10)これに関連して、ヤコブパウロ、ペトロと言った紀元60年代の殉教者たちの存在はキリスト教徒を鼓舞したようです。

 

11)キリスト教の歴史や聖書の研究者たちのあいだでは、女性がキリスト教会の始まりから高い地位と権威を持っていたという共通見解がありますが、当時の他の社会では見られない、このような女性の存在がキリスト教会の成長の一因だと考えられます。

 

12)殉教者の多くが女性でした。

 

13)当時の多神教世界では女性は思春期になる前から結婚を余儀なくされていましたが、キリスト教徒の女性はもっと上の年齢になってから結婚し、相手を選ぶこともできたそうです。

 

14)ローマ社会では女性は生まれた時に間引きされたり、成長しても危険極まりない中絶で死んでしまうことが多く、男性の人口の方が多かったのですが、キリスト信者の間では、そのようなことがなく、女性の方が男性より多かったそうです。すると、一定数の女性たちは非キリスト教徒と結婚することになりますが、その夫がキリスト教に改宗するケースが多かったそうです( 1で述べた「愛着」を思い出してください)。

 

15)当時のローマ帝国の諸都市にはさまざまな問題がありました。たとえば、貧しい人や家のない人もたくさんいましたが、キリスト教徒は慈善活動をし、この人びとに希望をもたらしました。あたらしく都市に来た人びとにはネットワークを提供しました。孤児と寡婦も多くいましたが、キリスト教徒はその人びとを支えました。こういう考え方は多神教世界にはなかったそうです。

 

16)多神教の神々は人間に愛情を抱くなどということはありませんでしたが、キリスト教徒の聖書は「神は、その独り子をお与えになったほどに、世を愛された」(ヨハネ3:16)とあり、これは異教徒の教養人には驚くべきことでした。

 

17)ユダヤ地方から始まり、ローマ帝国の諸都市においても、最初は、その地のユダヤ人の間に伝わったキリスト教でしたが、やがて、その地に集まっていたユダヤ人以外のさまざまな民族にも広まりました。その際に、キリスト教はどんな民族の人びとも受け入れました。

 

18)「何にもましてキリスト教は、気まぐれな残虐さと他人の死に喝采する風潮に満ちた世界に、人間性という概念をもたらし」(p.270)ました。

 

19)教会に人があふれているほど、信者が熱心に讃美歌を歌い祈っているほど、それを見た人びとは、自分はとてもすばらしいところに来ているのだ、という思いを強くする、ということです。

 

 ようするに、神さまは愛の神さまである、という教えと、それに基づいた、信仰者の愛の行動が、神さまを信じる人びとを増やしたのではないでしょうか。
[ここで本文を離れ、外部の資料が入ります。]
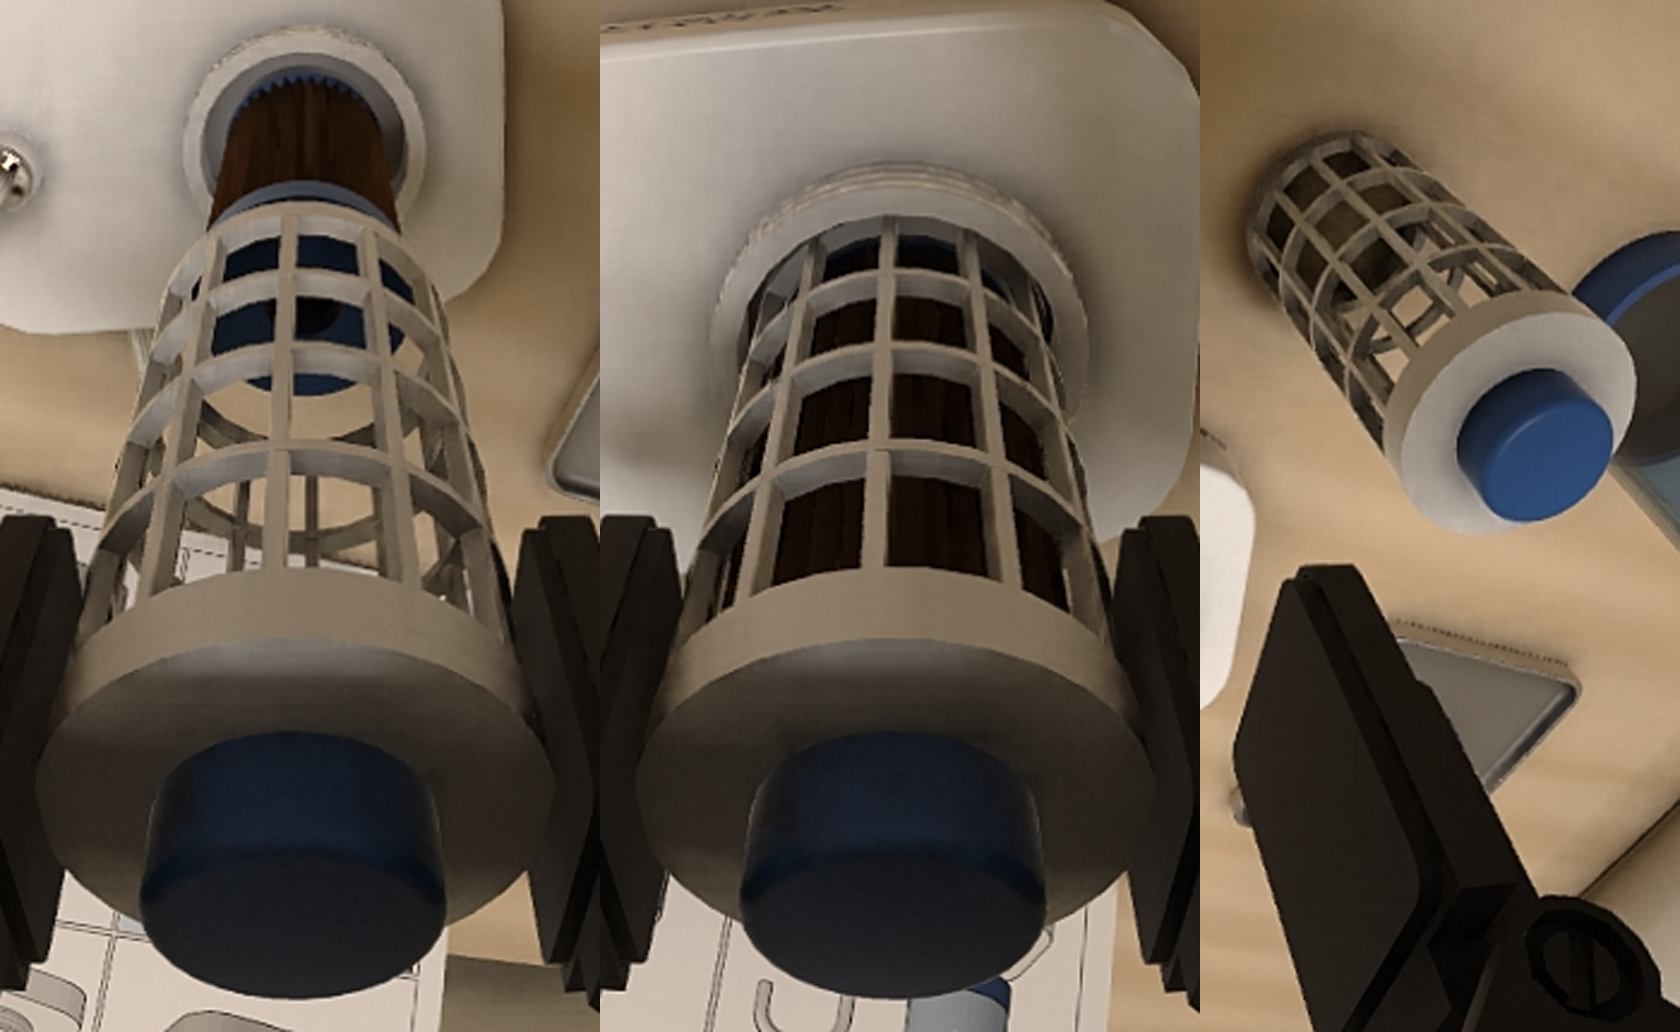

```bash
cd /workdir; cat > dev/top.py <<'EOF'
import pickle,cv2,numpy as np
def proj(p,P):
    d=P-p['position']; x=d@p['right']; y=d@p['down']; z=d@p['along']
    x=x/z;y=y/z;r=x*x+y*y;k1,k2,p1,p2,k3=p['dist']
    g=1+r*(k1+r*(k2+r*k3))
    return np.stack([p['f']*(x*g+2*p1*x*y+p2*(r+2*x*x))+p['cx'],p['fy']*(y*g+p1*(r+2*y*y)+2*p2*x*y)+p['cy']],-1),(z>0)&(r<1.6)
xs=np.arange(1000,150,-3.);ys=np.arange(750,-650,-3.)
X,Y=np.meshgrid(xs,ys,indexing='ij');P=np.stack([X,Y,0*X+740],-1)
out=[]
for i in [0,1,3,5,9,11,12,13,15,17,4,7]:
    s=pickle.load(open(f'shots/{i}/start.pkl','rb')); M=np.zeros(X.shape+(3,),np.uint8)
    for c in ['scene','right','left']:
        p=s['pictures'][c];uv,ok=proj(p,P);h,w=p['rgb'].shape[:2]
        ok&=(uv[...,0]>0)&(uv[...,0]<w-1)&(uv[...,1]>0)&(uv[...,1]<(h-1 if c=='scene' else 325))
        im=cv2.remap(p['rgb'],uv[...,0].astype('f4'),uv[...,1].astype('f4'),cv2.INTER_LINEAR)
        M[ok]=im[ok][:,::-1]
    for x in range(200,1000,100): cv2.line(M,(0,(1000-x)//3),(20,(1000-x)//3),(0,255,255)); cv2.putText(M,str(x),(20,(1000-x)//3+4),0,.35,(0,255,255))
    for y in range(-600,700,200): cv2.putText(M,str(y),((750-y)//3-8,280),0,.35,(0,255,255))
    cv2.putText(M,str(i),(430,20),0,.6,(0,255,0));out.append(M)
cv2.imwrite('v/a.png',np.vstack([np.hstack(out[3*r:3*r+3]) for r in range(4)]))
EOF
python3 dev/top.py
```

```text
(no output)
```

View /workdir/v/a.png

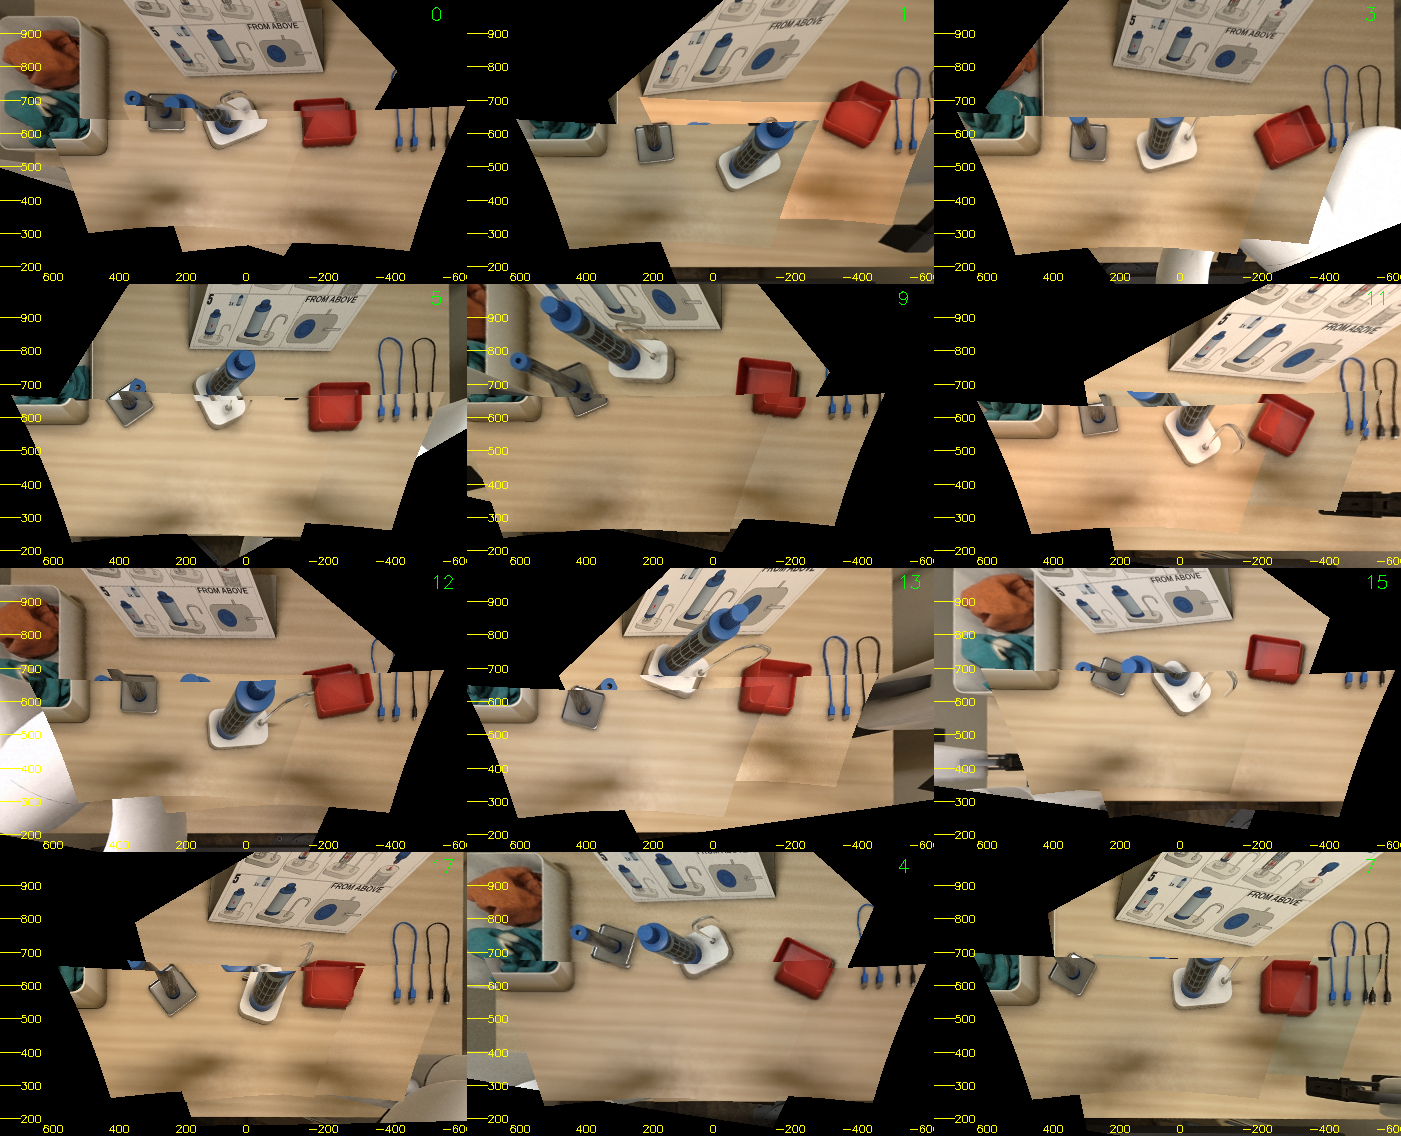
 むろん、現代社会の文脈の中で、教えの表現、伝達方法や愛の行動のあり方をじっくり考えなければならないでしょう。

 

 キリスト教発展の歴史分析として、あるいは、現代のキリスト教宣教のヒントとして、適切でないものもあるかもしれませんが、適切なものも多く見受けられるのではないでしょうか。